Brief/Dérèglement climatique
Méduses à Gravelines : un fait grotesque, donc très partageable — et documenté
Le parc nucléaire français serait à genoux, caché, ou « volontairement » sous-produit pour préparer le rationnement.
Socle factuel
La chaleur a contraint EDF à réduire ou arrêter plusieurs réacteurs (rejets thermiques en rivière plafonnés). À Gravelines, les prises d’eau ont été encombrées par des méduses, dont la prolifération est favorisée par la mer plus chaude. Le 12 août, déficit de capacité nucléaire d’environ 20 %. Ce n’est pas une première (précédents étés).
Saut qui circule
De l’anecdote des méduses, X tire soit la preuve d’un effondrement caché, soit un mème pour nier le reste du bilan climatique.
Pourquoi c’est pris au sérieux
Le détail est trop concret pour être ignoré, trop bizarre pour ne pas virer.
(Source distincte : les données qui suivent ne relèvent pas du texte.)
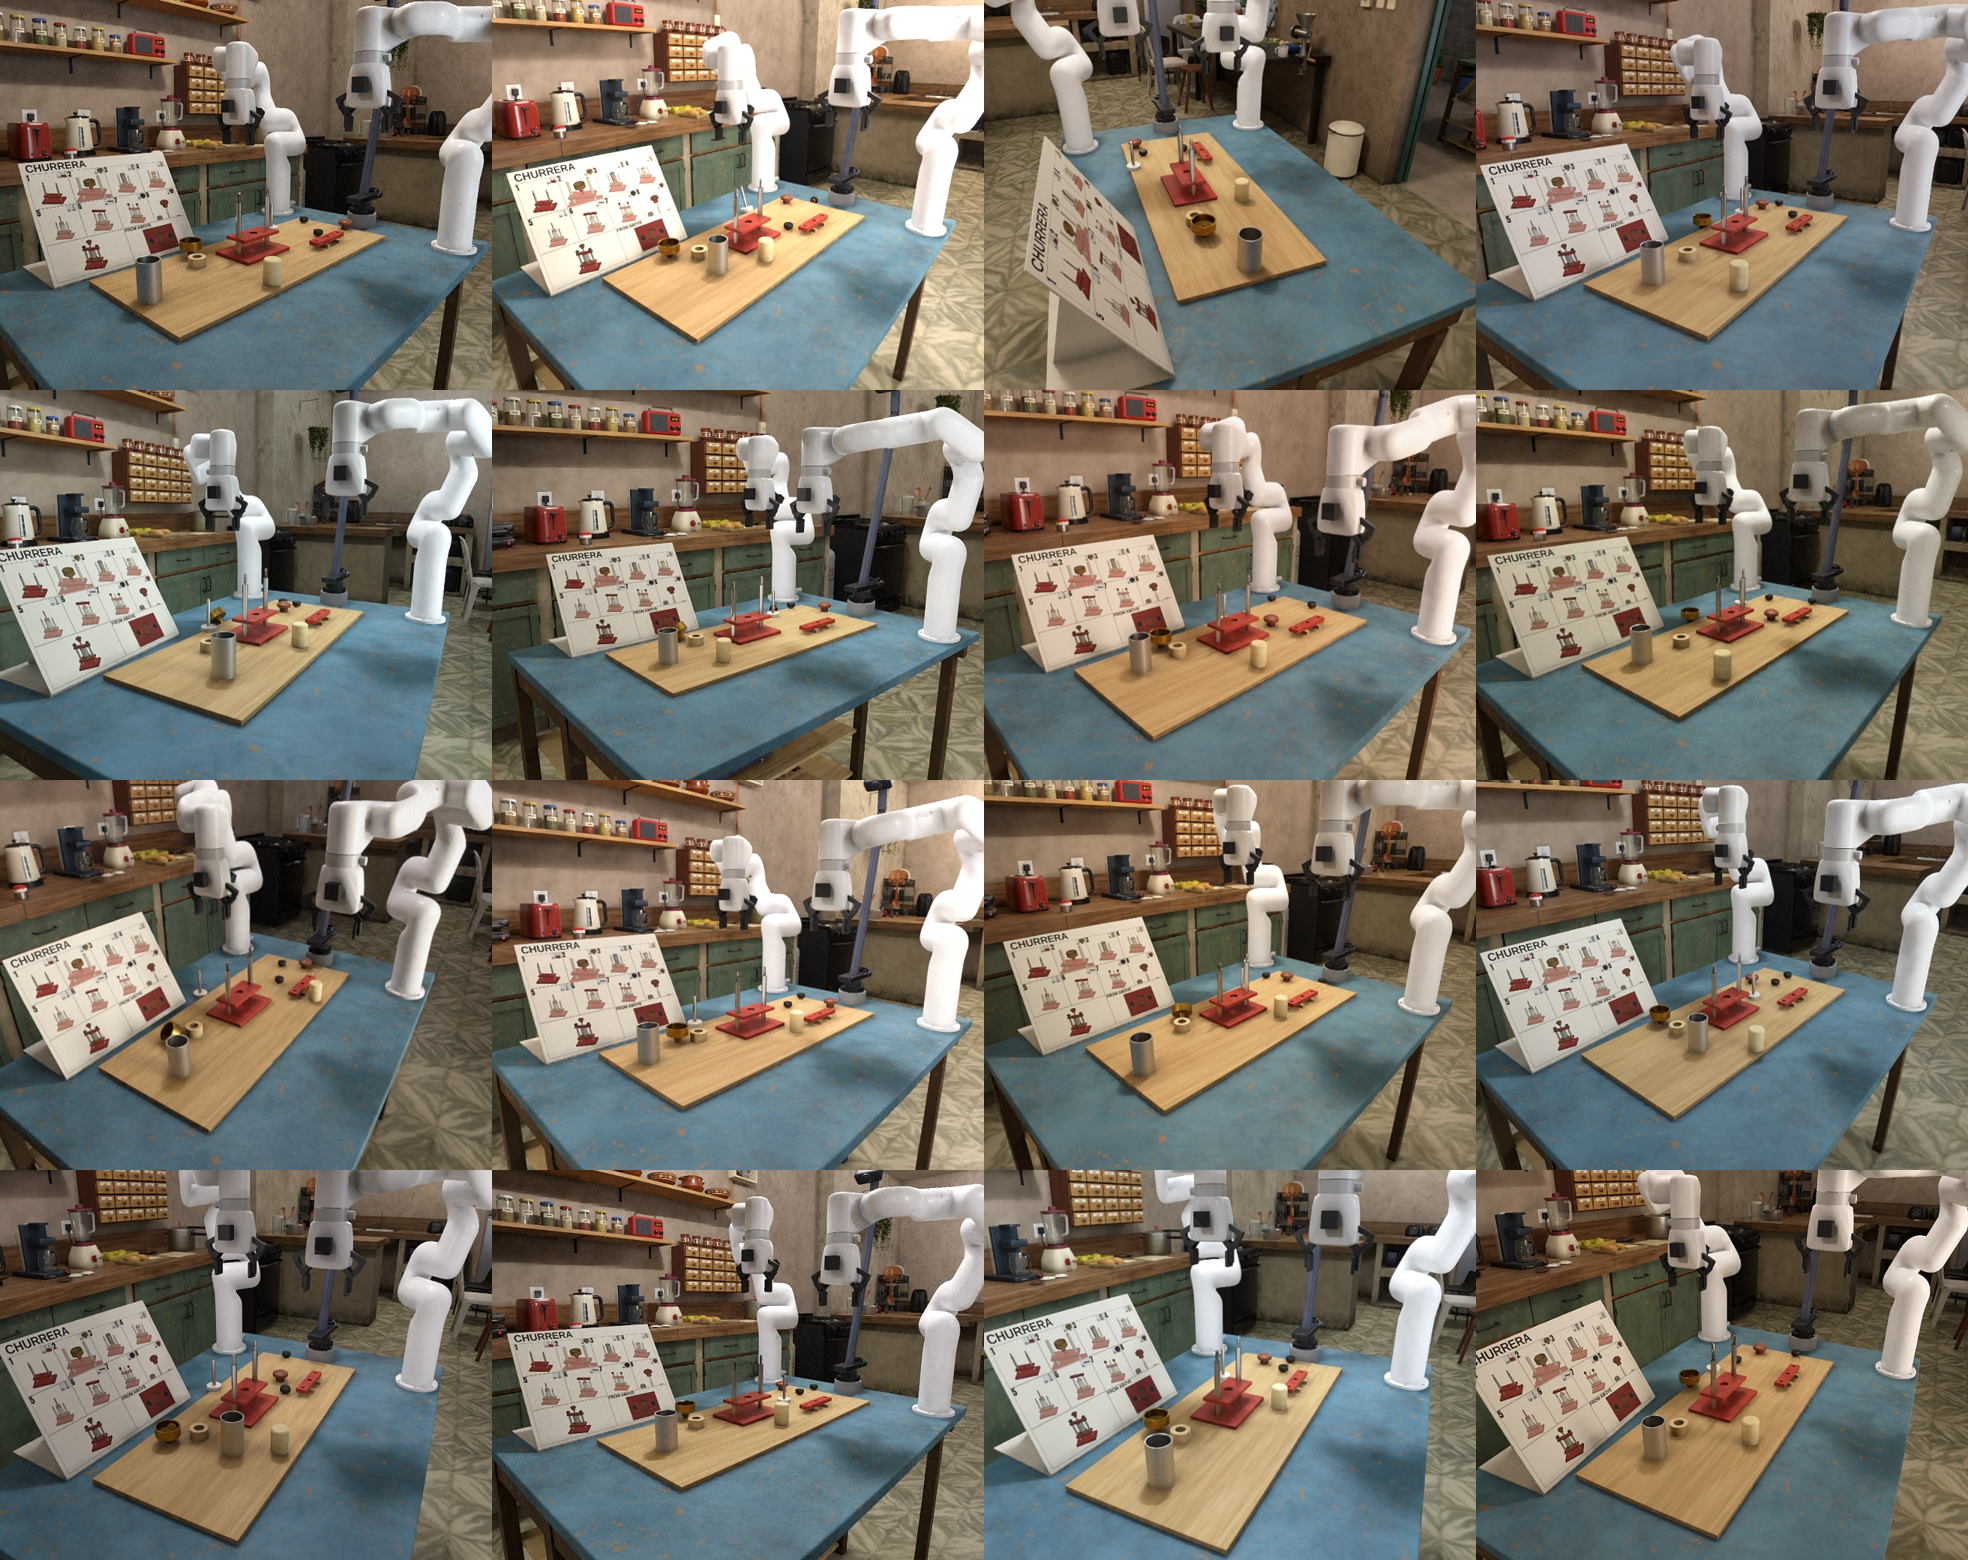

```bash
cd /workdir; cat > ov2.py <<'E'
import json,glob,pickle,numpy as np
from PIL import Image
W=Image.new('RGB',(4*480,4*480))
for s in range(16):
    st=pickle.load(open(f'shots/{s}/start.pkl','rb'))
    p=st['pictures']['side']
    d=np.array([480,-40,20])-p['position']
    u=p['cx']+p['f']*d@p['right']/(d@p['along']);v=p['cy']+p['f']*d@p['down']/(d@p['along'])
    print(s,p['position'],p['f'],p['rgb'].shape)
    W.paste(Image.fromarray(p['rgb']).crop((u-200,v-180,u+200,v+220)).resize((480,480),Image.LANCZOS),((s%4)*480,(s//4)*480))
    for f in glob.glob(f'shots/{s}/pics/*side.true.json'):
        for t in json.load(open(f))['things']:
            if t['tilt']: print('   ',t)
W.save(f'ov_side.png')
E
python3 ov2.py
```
Il sert de véhicule à des thèses plus larges sur la continuité électrique française.
Pulse X
Moyen
Mèmes + articles techniques. Audience plus faible que le carburant, mais persistante.
- Méduses
- 20 %
- EDF
Sources
Presse
Clean Energy Wire, 11 sept. 2026
Gravelines, méduses, 20 % le 12 août.
Limites
- Un pic d’indisponibilité n’est pas un black-out national.
- Les règles de rejet thermique existent pour la faune aquatique, pas pour « cacher » une panne.